With current events and recent movements like #metoo, it feels as if we are moving forward once again. More people are coming forward to tell their stories instead of staying silent. There will always be people who need to remain silent for whatever reason, and that decision is theirs and theirs alone. And that is okay. If you are not able to speak out, or don’t want to speak out. That is your decision and something that is in your control. Please never let someone make you feel ashamed because you can’t or don’t want to speak out loud about something so painful. Control was taken away, learn to take control of your life anyway you can. You may feel alone, but there are people out there who will understand and can understand what you went through.
I first spoke out in a moment of weakness and fear. Had I known what would happen, I’m not sure I would have chosen that place and moment and time. A distraught elementary school student crying on the playground telling another child that they had been sexually abused. Immediately the school and police were involved. I was forced to tell my story over and over again. I was one of the lucky ones. After two years, one of my three abusers pleaded guilty. He went to jail. Unfortunately, it didn’t stop him.

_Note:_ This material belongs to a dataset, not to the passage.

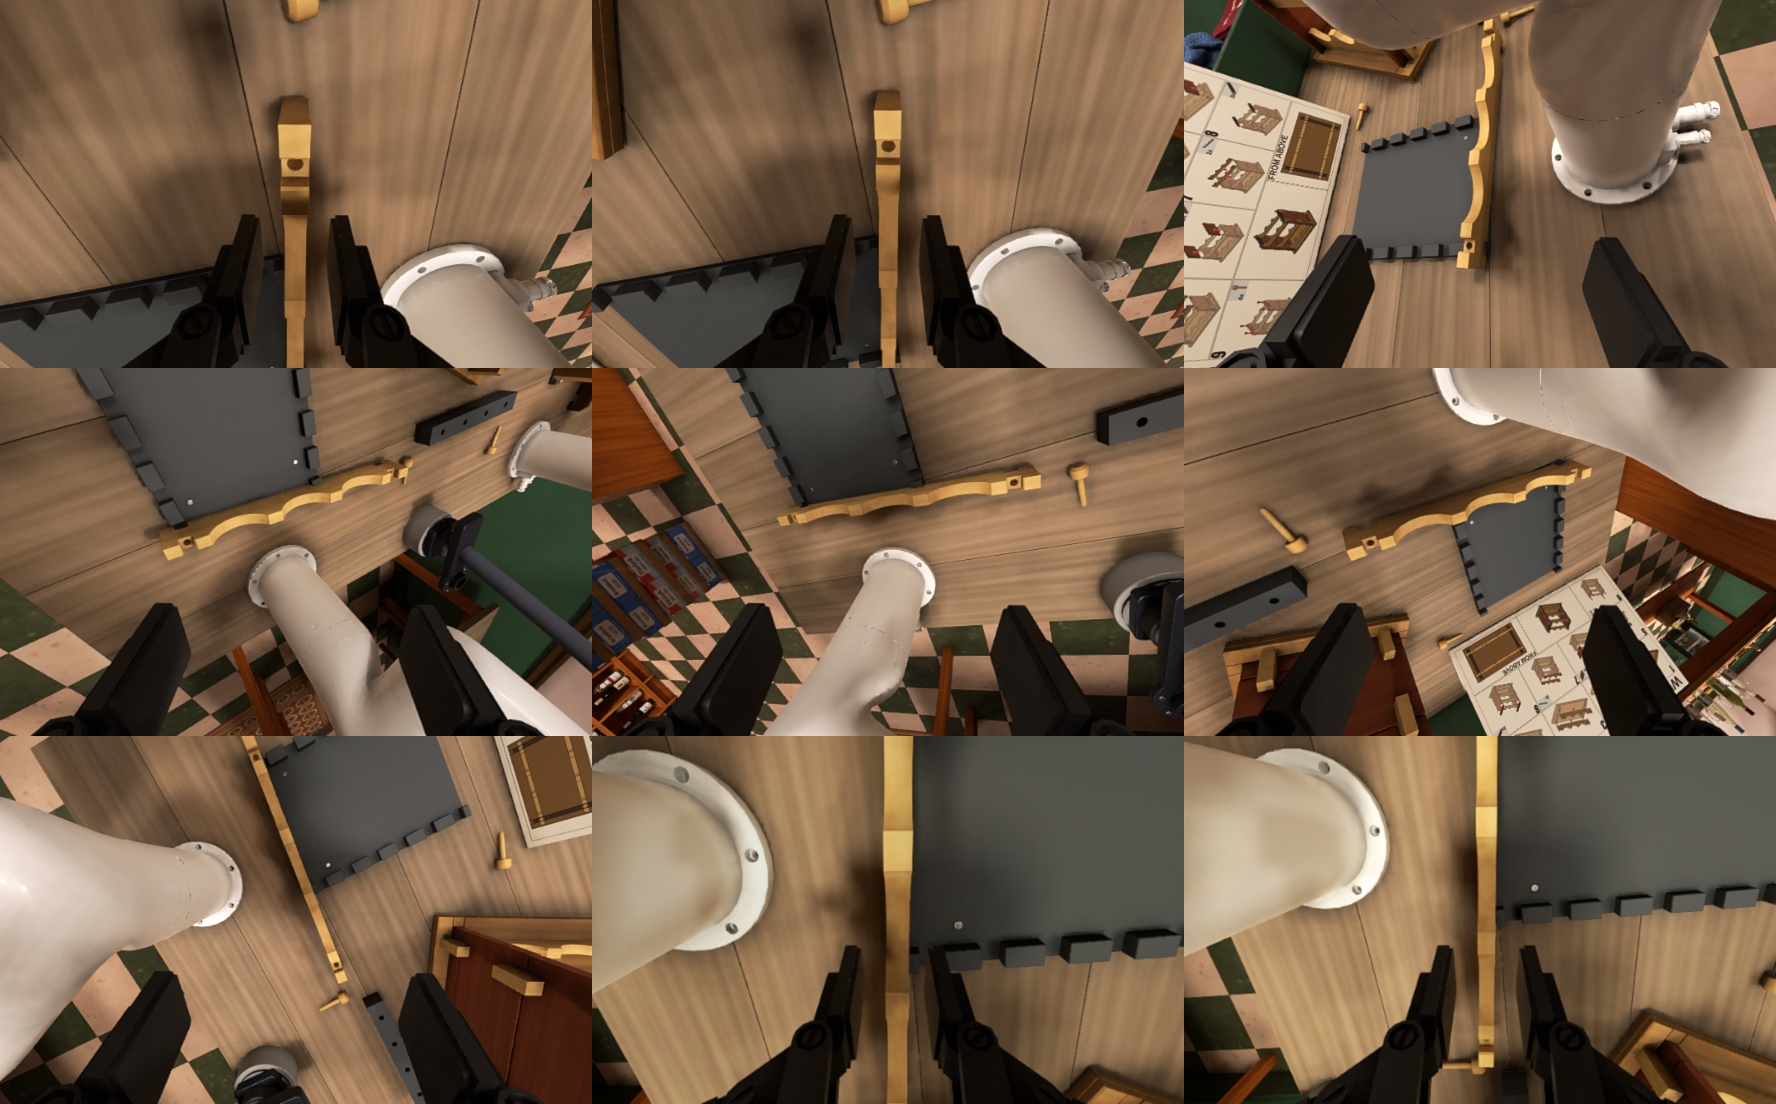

As an adult, I am eager to share my story. It is still painful, but knowing that the pain I went through could help prevent someone from being abused or ease their journey by the slightest, is enough for me. That is why I chose to write a memoir. Instead of focusing on what I endured, I chose to write about the obstacles I had to climb over and how I did it. I know that everyone is different, but I hope that reading a success story will help build hope in strength in those who are still struggling.
If someone close to you told you that they had been sexually assaulted by someone else that you were close to and trusted, would you believe them?